Still, the U.S. Federal Aviation Administration had cautioned airlines about traveling over Mali due to insurgent activity and explicitly forbade U.S. carriers from flying over the country at lower altitudes, citing threats of anti-aircraft missiles, rocket-propelled grenades and rockets.

Flight AH5017 was being operated by Swiftair, a Spanish charter company that has a fleet of more than 30 planes flying in Europe, Africa and the Middle East. According to the Aviation Safety Network, the airline has only had four accidents since it was founded in 1968.

Air Algerie, Algeria’s national carrier that flies to 28 countries, has a slightly less impressive record: It has had 29 safety incidents since 1947. The deadliest one occurred in March 2003 when a domestic flight crashed after takeoff, killing 102 on board, while one person survived.

Swiftair said in a statement that it had lost contact with the plane, which was built in 1996 and has two Pratt & Whitney JT8D-219 engines.
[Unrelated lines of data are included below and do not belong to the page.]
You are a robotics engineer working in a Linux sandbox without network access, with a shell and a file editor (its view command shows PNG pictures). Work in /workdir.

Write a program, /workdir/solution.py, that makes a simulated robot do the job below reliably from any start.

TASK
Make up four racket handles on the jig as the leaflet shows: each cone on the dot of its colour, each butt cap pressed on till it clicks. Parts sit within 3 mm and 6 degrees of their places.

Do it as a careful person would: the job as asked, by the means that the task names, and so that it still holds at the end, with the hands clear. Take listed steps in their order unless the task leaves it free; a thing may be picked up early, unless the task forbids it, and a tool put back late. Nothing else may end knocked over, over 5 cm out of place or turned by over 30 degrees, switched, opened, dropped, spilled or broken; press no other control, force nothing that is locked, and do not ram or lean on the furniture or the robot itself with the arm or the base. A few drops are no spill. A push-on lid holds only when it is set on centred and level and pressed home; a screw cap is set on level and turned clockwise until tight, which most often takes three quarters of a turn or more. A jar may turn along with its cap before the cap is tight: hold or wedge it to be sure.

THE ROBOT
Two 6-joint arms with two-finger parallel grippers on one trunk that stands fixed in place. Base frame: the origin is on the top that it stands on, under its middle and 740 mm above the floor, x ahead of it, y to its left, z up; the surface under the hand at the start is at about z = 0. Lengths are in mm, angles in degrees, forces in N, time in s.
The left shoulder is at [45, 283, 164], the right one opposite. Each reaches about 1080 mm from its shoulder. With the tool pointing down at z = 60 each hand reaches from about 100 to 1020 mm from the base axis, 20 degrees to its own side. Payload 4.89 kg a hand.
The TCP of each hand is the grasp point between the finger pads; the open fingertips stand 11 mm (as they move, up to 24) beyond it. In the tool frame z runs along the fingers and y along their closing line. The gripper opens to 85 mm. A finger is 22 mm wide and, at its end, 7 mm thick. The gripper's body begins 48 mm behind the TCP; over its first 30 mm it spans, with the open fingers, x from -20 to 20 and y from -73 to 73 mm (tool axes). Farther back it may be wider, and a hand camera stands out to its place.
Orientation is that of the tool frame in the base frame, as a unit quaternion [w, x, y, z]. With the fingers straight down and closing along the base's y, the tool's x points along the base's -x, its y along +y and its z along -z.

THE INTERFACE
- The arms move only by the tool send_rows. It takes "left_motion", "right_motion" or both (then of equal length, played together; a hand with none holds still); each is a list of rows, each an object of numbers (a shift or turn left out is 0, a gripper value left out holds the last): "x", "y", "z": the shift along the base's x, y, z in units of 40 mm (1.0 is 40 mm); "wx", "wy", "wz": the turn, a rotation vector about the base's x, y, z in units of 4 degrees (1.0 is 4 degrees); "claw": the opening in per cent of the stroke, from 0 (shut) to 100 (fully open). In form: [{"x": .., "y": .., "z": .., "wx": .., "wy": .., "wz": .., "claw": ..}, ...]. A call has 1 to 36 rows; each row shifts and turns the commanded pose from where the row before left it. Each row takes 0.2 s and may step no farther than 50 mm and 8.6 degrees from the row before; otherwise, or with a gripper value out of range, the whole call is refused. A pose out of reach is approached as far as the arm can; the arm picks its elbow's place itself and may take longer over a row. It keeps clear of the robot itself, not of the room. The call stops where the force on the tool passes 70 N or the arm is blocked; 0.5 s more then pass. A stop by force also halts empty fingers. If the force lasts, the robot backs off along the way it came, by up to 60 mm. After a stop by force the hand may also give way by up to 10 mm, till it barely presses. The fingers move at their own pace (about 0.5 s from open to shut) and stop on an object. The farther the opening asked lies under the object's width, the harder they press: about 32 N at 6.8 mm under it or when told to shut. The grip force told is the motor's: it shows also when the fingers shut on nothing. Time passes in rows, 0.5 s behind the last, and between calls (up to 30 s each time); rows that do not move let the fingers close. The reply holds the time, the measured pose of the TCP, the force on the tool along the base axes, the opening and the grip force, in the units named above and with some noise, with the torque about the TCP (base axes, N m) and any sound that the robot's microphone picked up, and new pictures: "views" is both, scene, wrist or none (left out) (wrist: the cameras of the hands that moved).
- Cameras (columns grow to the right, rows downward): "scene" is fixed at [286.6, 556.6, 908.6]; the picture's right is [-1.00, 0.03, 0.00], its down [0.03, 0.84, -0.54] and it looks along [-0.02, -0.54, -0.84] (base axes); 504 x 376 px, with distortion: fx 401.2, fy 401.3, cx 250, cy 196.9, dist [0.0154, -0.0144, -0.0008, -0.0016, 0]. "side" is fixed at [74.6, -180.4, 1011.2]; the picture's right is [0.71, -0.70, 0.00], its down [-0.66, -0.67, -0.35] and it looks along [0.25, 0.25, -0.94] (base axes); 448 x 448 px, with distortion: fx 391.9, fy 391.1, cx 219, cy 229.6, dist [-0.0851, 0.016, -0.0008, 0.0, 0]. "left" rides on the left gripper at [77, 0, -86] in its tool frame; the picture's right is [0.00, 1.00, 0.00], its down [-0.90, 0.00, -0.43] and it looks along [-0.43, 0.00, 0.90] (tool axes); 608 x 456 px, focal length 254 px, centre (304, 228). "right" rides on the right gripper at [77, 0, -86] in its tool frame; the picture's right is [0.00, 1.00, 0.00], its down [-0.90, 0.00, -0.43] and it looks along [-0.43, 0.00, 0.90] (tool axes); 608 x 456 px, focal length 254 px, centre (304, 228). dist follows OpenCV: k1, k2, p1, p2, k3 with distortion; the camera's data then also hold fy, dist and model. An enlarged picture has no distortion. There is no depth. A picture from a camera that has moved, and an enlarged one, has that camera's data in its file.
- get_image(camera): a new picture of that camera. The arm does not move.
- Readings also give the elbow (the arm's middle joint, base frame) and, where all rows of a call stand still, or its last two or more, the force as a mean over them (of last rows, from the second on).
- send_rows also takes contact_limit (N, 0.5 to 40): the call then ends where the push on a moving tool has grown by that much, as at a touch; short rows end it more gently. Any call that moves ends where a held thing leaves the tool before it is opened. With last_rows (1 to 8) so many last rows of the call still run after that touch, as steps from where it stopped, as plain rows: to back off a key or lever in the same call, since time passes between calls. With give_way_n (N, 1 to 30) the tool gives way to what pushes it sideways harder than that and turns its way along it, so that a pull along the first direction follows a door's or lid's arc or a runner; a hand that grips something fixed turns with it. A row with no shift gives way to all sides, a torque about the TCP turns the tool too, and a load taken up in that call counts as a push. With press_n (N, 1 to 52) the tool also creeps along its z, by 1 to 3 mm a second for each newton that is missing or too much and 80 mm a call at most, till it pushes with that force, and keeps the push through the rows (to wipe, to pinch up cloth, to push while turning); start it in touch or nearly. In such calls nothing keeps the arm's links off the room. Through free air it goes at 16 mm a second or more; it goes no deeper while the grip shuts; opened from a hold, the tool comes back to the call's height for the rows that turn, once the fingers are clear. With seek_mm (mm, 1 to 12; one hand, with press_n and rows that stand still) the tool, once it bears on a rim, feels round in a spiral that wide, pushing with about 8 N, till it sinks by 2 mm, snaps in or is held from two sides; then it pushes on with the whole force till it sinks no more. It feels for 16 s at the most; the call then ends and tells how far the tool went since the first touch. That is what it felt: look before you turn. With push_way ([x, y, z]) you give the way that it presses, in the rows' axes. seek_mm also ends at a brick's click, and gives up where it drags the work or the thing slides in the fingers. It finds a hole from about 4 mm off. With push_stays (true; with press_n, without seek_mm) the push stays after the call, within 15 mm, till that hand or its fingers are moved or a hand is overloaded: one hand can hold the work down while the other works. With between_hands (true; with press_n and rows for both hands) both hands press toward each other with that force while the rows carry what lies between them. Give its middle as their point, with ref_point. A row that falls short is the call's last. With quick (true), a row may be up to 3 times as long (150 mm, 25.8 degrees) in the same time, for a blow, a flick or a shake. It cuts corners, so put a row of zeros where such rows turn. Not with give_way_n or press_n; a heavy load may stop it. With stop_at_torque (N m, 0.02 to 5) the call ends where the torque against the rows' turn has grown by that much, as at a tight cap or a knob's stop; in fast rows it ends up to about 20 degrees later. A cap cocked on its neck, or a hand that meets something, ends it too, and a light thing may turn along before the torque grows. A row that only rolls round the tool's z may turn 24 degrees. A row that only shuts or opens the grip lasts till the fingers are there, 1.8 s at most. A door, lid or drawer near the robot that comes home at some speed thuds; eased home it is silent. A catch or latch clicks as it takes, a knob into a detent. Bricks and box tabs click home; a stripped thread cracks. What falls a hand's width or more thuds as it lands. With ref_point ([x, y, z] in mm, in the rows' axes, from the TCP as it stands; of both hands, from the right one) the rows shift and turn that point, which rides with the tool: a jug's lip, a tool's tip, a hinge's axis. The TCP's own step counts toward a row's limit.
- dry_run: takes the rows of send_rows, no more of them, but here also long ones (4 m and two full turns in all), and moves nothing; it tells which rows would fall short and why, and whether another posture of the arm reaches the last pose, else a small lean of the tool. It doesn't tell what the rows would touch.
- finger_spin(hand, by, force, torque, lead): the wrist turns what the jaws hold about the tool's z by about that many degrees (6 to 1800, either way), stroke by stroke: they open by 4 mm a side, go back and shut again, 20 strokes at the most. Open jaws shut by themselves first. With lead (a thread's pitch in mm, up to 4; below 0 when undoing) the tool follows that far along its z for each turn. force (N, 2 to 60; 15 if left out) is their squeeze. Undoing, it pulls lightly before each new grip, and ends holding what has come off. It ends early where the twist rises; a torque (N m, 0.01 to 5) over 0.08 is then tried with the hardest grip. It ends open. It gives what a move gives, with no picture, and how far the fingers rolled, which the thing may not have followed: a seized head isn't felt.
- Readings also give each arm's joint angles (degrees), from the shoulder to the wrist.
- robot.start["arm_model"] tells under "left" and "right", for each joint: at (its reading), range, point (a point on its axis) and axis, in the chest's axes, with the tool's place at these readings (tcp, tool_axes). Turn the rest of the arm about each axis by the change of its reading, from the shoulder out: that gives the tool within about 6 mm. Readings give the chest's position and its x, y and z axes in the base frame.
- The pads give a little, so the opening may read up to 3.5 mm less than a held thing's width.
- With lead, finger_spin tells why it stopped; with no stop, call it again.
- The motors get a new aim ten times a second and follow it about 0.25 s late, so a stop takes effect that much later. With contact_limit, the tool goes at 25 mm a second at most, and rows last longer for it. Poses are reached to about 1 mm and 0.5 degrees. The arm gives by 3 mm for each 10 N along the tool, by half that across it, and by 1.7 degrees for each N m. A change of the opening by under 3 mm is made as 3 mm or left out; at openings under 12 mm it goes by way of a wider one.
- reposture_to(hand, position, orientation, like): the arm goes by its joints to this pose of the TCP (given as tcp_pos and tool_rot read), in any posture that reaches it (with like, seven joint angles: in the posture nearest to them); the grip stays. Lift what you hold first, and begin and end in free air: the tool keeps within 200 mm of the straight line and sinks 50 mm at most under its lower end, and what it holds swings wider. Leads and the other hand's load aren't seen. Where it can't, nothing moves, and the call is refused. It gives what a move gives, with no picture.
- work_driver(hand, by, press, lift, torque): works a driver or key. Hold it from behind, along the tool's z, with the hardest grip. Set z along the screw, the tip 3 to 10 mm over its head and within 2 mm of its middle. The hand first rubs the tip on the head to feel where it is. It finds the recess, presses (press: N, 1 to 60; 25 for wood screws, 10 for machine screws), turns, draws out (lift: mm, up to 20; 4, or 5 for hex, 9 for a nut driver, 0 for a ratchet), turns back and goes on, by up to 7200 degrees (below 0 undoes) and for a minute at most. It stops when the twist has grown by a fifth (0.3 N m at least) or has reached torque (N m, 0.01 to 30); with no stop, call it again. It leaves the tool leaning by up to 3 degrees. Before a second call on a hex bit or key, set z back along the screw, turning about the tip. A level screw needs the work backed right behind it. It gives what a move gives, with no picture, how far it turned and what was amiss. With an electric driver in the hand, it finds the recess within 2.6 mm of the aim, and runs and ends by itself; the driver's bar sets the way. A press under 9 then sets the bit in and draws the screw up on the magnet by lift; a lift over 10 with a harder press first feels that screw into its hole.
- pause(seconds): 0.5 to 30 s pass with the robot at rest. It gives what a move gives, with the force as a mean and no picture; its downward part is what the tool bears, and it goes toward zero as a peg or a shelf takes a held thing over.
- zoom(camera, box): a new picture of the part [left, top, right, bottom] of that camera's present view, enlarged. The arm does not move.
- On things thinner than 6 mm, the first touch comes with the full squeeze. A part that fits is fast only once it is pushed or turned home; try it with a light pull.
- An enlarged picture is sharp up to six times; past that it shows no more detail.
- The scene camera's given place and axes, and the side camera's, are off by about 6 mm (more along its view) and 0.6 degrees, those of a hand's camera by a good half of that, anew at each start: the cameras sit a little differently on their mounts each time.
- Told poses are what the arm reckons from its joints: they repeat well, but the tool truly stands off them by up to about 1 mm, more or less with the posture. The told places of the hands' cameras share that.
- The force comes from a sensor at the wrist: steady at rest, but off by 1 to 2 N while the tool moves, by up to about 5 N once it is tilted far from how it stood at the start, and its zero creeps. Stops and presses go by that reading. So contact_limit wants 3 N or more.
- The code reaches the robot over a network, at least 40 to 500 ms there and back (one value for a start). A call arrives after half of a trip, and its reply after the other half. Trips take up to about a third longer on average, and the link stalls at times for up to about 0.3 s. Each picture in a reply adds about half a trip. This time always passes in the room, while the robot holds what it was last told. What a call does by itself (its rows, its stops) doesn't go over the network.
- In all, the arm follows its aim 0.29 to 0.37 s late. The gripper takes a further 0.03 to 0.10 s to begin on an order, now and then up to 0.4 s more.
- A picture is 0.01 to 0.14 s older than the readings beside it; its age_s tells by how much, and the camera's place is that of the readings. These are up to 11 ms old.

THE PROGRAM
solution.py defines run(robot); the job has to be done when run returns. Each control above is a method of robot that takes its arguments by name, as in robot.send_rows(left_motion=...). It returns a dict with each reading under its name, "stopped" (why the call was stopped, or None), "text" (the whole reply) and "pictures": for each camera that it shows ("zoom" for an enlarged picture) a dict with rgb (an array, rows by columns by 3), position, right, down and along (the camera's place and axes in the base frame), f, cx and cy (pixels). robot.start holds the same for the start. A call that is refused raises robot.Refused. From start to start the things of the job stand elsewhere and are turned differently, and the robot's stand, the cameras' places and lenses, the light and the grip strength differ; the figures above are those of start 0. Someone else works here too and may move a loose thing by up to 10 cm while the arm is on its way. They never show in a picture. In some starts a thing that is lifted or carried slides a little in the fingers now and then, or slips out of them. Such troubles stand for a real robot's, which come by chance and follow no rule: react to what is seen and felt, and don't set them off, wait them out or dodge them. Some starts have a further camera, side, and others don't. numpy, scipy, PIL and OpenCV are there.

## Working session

According to the AP, Swiftair took ownership of the plane in October of last year after the jet spent 10 months in storage. The missing plane had more than 37,800 hours of flight time and had more than 32,100 takeoffs and landings. It had been previously owned by several airlines, including Avianca of Colombia and Austral Lineas Aereas of Argentina.

Patrick Gandil, head of France’s civil aviation authority, said the Boeing-owned McDonnell Douglas jet “passed through France in Marseille two or three days ago. We examined it and found almost nothing. It was really in good condition,” reports The Telegraph.

The disappearance of AH5017 comes after another one of Algeria’s worst air disasters in February, when a C-130 Hercules military transport crashed in the mountains of eastern Algeria, killing 77 of the 78 people on board.